Messages from Bishop Carmel and Pope Francis:
COVID-19 teaches us we are all one human community
In Gibraltar the Bishop responded to the threat of the Coronavirus early.
Bishop Carmel put measures into place to safeguard congregations and priests before swiftly taking the difficult decision to restrict access to Mass entirely.
Now, hundreds are regularly attending daily ‘Spiritual Communion’, services, rosary and adoration online and via tv channels. Speaking from the Shrine of Our Lady of Europe on Mother’s Day the Bishop said that this is a time to reflect on what it is that makes our lives worth living.
That we have to shelve many of our plans and pleasures for the time being. “Its a time to reflect and pray about what Christians should do to show our belief in God. We should show compassion, show that we care and accept the directives that the authorities give us so we can save more lives.

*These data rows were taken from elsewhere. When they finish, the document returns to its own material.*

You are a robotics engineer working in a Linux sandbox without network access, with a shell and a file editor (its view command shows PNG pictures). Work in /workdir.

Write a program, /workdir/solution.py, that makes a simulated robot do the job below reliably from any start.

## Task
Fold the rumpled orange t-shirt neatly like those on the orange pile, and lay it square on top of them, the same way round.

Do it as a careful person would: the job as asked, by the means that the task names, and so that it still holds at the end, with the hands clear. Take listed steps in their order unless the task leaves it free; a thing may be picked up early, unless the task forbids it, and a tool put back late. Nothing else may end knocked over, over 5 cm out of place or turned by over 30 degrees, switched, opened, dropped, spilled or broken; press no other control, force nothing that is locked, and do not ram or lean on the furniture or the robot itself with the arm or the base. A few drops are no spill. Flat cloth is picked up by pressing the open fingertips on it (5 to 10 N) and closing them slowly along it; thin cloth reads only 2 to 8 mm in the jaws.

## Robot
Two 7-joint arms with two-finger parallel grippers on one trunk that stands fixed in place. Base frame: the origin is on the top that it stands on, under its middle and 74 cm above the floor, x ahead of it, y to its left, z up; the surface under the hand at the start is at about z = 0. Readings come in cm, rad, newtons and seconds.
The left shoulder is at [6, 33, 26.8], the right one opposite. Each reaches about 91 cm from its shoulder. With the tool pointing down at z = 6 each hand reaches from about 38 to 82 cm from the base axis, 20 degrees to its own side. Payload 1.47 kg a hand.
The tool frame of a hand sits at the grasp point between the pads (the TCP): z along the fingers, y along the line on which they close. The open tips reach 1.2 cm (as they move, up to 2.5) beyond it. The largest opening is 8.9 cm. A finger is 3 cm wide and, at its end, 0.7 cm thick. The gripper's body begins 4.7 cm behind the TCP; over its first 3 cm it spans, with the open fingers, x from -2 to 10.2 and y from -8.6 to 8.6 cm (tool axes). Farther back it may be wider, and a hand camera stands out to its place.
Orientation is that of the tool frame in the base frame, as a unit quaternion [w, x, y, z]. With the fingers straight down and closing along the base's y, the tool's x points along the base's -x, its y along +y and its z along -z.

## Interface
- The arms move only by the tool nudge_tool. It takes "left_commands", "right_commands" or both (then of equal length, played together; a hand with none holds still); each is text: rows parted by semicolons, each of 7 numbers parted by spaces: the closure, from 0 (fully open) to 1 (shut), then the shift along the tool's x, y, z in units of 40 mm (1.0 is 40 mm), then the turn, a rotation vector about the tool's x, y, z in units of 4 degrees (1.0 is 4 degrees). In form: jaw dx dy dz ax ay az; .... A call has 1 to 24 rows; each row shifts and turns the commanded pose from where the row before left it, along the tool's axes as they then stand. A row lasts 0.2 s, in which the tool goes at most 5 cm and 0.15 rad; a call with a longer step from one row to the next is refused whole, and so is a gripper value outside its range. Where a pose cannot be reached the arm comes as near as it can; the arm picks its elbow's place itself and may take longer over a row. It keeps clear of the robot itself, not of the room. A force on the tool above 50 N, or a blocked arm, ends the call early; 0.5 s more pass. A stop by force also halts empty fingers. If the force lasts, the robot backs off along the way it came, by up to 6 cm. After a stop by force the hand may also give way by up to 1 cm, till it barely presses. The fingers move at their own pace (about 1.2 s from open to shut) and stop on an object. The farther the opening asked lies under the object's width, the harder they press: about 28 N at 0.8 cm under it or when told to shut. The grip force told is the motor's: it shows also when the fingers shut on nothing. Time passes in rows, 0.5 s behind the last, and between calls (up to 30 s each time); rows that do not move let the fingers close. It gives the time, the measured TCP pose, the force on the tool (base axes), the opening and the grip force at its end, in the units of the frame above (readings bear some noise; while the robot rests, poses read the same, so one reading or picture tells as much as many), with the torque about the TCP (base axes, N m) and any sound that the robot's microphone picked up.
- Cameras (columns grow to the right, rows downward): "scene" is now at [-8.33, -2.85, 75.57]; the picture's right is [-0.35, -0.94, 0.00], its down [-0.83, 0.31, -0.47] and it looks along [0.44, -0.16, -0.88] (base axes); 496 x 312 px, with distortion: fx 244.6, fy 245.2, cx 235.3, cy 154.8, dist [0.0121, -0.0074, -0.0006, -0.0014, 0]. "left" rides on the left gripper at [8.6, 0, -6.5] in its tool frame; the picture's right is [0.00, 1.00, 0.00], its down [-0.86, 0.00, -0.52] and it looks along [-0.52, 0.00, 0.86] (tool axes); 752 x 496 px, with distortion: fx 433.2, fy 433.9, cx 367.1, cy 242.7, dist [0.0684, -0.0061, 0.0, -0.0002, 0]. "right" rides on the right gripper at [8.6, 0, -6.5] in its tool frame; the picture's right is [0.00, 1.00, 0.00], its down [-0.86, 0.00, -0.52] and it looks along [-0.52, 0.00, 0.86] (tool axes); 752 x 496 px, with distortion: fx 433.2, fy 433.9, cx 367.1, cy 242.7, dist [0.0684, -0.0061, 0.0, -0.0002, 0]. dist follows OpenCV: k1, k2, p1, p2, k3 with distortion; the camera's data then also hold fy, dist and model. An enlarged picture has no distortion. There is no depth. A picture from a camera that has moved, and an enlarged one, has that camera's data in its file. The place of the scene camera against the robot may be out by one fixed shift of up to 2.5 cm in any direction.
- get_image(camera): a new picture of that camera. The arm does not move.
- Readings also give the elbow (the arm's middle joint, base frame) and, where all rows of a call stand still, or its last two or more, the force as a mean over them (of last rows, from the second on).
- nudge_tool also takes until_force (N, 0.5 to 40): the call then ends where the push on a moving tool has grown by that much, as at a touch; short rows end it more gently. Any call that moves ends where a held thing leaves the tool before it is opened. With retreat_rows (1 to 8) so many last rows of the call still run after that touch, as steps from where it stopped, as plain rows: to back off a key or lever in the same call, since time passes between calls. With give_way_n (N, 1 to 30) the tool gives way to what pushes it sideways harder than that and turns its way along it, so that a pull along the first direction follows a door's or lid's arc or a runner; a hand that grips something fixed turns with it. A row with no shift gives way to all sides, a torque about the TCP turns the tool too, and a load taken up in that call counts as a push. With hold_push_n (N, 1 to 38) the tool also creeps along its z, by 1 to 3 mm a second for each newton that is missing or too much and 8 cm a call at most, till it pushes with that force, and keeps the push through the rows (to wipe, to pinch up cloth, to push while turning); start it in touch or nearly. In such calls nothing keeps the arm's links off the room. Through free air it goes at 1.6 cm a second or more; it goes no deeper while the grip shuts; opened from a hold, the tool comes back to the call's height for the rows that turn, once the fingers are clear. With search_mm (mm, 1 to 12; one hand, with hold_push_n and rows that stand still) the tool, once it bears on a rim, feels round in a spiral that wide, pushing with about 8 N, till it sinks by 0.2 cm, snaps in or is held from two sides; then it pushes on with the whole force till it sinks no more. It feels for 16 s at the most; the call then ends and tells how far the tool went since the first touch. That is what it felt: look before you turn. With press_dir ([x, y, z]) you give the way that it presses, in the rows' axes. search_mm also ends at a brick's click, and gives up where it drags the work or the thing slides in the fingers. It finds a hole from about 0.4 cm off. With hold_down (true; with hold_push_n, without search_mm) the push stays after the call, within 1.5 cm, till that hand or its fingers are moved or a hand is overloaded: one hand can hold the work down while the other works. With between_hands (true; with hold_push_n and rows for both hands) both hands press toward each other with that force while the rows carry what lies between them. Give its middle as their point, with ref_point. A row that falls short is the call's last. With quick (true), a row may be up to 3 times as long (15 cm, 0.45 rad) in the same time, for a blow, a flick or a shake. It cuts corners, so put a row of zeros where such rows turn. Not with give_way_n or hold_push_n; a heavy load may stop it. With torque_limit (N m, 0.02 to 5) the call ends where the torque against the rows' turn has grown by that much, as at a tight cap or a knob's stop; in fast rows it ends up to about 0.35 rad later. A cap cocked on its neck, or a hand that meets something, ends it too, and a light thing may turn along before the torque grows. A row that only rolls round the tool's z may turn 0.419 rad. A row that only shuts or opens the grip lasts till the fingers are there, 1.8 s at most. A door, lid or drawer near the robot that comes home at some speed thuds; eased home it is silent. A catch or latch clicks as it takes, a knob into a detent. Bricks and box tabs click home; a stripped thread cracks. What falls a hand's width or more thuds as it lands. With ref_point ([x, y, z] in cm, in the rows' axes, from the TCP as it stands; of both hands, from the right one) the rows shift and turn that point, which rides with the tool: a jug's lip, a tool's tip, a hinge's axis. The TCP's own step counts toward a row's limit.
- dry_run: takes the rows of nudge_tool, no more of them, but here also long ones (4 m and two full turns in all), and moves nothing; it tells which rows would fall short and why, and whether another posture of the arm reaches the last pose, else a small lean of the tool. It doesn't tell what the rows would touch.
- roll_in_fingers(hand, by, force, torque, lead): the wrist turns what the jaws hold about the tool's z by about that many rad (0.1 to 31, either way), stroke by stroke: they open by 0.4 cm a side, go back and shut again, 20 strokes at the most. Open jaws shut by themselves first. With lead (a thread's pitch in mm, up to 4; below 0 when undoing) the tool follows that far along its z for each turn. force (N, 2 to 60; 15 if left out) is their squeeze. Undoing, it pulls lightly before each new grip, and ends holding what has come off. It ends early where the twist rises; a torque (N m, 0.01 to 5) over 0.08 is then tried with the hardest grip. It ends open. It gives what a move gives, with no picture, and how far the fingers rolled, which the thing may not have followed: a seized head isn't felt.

Nothing is going to go back to normal. This is a time to purify ourselves for what is to come. We must try to see what God is telling us. The way God thinks is not the way we think. When Samuel was sent to Jesse’s house to find the King that the Lord had chosen from among his sons, he was presented with Eliab, but the Lord said, ‘Take no notice of his height, for I have rejected him: God does not see as man sees: man looks at appearances, but the Lord looks at the heart.’
So we too must see with the eyes of God, to have Hope and Faith, and God willing we will get through this together. We must praise God for showing us what really matters in Life.”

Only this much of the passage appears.